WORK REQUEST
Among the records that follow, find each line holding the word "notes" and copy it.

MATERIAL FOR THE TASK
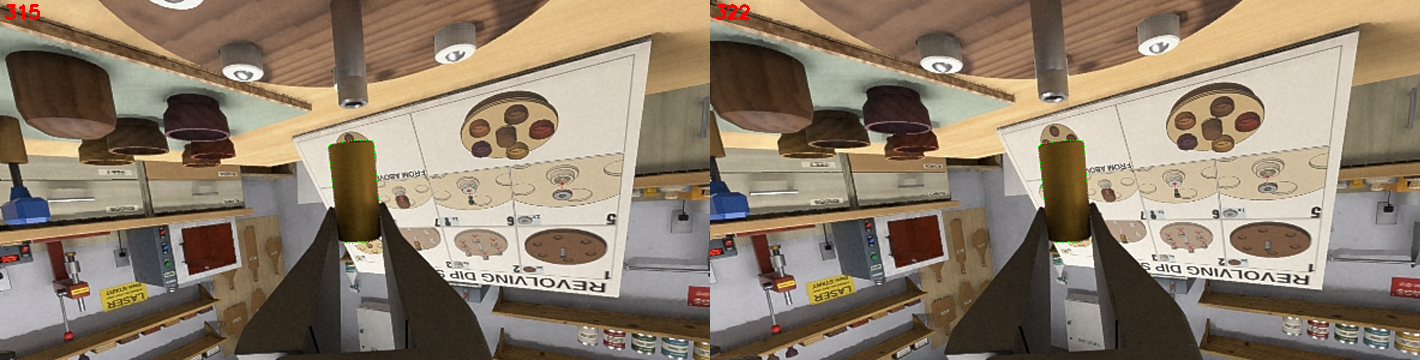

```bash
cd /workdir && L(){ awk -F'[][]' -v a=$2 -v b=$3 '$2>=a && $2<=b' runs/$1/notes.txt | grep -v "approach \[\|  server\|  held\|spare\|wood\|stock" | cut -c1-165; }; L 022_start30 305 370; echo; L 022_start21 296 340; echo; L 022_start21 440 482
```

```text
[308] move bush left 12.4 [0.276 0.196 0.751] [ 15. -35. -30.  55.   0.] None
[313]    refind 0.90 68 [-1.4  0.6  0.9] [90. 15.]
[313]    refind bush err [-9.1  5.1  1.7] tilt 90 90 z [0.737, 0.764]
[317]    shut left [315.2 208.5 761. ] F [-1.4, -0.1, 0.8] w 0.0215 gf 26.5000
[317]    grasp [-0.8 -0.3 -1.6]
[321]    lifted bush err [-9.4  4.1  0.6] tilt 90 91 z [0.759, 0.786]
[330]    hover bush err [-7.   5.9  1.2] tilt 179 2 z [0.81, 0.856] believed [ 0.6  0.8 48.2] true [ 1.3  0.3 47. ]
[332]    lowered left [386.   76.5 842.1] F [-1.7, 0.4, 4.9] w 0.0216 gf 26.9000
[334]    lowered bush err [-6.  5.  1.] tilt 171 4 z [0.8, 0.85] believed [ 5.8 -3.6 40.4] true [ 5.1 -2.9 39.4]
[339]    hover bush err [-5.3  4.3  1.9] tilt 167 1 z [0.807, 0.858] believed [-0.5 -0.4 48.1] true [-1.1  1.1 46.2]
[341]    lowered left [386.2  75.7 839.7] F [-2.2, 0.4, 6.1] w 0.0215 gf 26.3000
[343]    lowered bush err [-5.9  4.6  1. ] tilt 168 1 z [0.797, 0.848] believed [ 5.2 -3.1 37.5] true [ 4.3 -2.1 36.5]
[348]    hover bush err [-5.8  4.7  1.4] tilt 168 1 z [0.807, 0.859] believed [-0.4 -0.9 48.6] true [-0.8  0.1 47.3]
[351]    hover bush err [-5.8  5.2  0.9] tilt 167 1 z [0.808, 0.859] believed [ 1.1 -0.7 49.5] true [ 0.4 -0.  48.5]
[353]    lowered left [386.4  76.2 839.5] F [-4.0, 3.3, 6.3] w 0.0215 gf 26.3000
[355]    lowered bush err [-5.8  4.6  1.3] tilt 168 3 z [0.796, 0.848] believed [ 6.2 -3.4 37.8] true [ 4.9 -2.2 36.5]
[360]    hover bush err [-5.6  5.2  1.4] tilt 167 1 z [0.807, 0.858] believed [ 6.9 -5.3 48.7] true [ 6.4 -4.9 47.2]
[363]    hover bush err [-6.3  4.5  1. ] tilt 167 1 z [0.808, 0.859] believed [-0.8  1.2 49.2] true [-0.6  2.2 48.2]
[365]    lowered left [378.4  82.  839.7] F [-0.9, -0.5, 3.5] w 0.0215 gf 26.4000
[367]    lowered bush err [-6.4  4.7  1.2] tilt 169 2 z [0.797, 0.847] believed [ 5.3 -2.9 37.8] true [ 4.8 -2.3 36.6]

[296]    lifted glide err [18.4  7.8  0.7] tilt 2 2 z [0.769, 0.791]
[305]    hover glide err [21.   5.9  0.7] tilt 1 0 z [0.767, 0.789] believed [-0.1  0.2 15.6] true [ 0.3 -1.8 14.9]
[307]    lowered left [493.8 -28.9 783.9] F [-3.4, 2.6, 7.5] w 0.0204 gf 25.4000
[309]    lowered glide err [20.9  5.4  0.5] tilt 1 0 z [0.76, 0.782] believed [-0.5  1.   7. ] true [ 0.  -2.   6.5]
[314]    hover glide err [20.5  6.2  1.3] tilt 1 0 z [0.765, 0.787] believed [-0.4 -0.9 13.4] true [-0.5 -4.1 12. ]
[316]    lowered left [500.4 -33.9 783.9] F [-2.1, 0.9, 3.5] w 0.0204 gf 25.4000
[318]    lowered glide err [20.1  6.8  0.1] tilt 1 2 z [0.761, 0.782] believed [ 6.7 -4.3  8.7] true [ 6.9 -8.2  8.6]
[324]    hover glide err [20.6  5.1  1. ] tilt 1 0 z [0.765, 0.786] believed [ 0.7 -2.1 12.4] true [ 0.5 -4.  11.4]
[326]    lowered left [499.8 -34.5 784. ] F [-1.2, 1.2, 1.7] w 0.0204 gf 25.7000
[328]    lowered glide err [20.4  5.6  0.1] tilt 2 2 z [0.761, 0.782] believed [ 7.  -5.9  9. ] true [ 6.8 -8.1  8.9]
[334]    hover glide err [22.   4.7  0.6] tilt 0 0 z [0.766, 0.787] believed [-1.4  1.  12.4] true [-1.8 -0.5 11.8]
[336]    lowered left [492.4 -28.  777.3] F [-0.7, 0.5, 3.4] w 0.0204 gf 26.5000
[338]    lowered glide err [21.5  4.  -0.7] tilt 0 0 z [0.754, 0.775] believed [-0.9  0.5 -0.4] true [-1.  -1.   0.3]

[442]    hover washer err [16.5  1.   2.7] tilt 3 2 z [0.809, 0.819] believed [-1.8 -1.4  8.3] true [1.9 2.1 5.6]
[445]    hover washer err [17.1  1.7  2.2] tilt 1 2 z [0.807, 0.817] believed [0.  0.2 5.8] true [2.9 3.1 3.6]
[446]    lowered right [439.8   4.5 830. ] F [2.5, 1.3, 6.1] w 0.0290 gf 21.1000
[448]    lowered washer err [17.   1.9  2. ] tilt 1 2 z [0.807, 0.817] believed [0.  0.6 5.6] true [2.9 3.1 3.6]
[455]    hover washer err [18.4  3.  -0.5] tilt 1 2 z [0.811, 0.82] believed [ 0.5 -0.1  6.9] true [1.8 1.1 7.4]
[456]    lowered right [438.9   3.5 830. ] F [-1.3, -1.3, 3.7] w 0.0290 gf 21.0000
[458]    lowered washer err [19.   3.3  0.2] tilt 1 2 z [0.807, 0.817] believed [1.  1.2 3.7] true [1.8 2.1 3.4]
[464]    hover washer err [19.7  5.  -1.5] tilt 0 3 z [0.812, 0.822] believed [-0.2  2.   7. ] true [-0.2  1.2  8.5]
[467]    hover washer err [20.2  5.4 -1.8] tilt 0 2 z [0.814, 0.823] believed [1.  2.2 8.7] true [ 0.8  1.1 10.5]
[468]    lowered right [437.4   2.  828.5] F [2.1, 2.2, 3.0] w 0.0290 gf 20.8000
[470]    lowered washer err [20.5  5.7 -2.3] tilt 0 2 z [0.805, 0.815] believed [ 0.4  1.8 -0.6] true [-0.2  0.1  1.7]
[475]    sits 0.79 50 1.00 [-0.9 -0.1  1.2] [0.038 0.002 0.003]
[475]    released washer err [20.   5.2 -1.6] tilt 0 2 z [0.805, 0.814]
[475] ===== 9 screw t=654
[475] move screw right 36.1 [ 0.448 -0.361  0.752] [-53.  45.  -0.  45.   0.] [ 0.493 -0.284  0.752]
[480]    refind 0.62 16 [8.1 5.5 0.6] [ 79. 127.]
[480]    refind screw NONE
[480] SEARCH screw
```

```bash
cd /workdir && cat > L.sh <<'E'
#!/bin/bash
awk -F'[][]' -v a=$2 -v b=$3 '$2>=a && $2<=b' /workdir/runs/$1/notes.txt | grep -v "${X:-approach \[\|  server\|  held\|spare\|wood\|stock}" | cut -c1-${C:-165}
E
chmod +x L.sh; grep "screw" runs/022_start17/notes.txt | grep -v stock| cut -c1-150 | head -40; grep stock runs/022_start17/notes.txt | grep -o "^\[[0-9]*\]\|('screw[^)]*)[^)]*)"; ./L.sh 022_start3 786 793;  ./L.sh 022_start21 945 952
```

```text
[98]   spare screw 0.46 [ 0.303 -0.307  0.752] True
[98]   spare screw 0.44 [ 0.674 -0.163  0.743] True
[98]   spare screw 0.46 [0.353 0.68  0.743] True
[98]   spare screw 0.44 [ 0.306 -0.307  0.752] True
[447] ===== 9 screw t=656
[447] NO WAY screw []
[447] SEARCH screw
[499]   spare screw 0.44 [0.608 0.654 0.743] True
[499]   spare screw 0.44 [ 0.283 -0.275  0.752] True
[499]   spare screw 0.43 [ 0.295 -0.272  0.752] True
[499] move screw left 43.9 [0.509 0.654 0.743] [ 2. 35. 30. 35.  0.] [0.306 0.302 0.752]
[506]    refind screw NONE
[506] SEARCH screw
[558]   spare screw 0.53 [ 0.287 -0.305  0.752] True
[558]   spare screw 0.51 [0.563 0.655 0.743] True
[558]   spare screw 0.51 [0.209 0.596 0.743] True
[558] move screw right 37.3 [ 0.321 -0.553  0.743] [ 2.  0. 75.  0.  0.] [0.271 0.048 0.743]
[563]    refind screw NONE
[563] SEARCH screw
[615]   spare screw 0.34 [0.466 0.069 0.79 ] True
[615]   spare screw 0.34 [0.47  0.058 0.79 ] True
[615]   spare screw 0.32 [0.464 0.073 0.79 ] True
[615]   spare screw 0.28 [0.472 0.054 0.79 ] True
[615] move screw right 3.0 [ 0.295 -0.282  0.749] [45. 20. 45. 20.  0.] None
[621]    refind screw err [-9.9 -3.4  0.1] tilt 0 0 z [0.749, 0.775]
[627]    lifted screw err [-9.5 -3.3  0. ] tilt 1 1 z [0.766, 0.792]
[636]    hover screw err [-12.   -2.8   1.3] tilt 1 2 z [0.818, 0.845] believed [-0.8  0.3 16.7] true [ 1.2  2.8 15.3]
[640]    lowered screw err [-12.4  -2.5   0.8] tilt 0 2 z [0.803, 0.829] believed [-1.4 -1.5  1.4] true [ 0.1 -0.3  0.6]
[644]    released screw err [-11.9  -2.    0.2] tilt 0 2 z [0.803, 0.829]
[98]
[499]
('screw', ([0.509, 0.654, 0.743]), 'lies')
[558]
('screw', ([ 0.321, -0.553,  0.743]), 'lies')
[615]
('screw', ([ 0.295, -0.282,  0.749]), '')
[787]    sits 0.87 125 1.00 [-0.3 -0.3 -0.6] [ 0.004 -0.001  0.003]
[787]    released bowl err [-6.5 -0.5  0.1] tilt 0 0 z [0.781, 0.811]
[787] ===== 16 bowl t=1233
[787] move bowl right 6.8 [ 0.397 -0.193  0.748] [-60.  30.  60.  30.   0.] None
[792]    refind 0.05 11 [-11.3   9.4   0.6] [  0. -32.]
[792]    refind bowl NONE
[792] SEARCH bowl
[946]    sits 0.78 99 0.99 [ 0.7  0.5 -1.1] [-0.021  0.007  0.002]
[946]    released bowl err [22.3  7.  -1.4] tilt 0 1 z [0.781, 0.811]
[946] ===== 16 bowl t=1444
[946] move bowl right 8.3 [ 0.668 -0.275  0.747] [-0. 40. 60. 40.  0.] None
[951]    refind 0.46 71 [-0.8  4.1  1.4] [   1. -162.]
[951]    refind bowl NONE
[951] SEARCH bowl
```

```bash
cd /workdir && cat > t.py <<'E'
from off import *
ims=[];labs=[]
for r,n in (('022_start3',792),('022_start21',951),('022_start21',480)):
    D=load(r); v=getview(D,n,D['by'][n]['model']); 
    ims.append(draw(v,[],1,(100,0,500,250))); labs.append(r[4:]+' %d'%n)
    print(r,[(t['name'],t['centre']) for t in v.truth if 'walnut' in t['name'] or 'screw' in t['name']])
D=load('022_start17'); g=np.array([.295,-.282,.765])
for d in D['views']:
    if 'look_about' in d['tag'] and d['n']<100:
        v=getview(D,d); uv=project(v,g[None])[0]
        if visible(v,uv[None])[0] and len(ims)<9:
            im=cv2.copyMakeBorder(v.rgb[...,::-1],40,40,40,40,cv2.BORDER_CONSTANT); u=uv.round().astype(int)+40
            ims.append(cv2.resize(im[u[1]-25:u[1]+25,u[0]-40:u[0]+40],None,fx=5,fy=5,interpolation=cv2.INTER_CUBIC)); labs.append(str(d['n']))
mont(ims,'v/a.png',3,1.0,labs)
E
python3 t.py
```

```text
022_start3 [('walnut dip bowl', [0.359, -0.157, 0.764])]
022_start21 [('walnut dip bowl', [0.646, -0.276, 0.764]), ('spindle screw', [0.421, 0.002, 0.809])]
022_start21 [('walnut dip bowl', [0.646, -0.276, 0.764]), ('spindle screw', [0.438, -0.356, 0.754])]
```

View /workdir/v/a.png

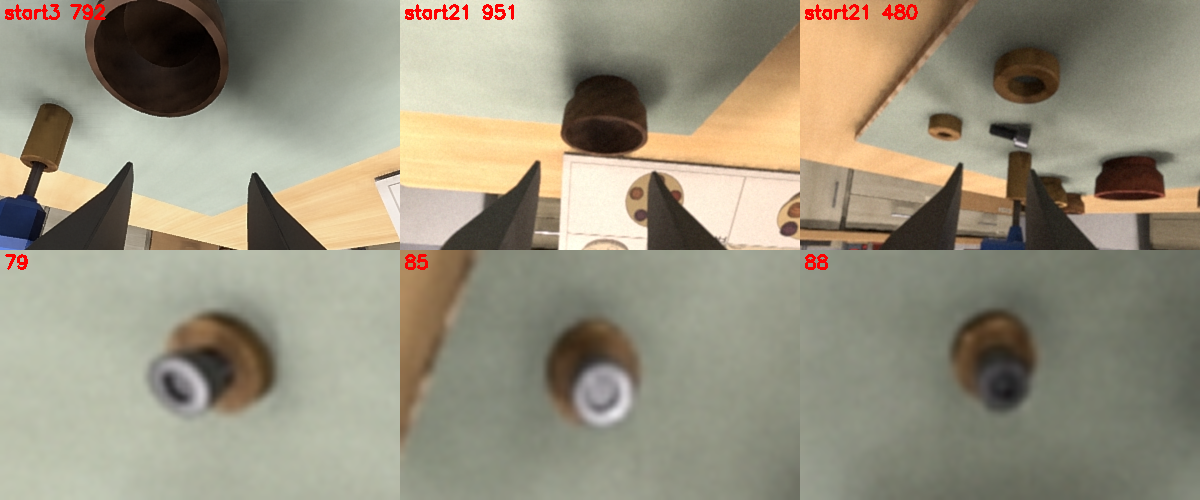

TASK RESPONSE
cd /workdir && L(){ awk -F'[][]' -v a=$2 -v b=$3 '$2>=a && $2<=b' runs/$1/notes.txt | grep -v "approach \[\|  server\|  held\|spare\|wood\|stock" | cut -c1-165; }; L 022_start30 305 370; echo; L 022_start21 296 340; echo; L 022_start21 440 482
awk -F'[][]' -v a=$2 -v b=$3 '$2>=a && $2<=b' /workdir/runs/$1/notes.txt | grep -v "${X:-approach \[\|  server\|  held\|spare\|wood\|stock}" | cut -c1-${C:-165}
chmod +x L.sh; grep "screw" runs/022_start17/notes.txt | grep -v stock| cut -c1-150 | head -40; grep stock runs/022_start17/notes.txt | grep -o "^\[[0-9]*\]\|('screw[^)]*)[^)]*)"; ./L.sh 022_start3 786 793;  ./L.sh 022_start21 945 952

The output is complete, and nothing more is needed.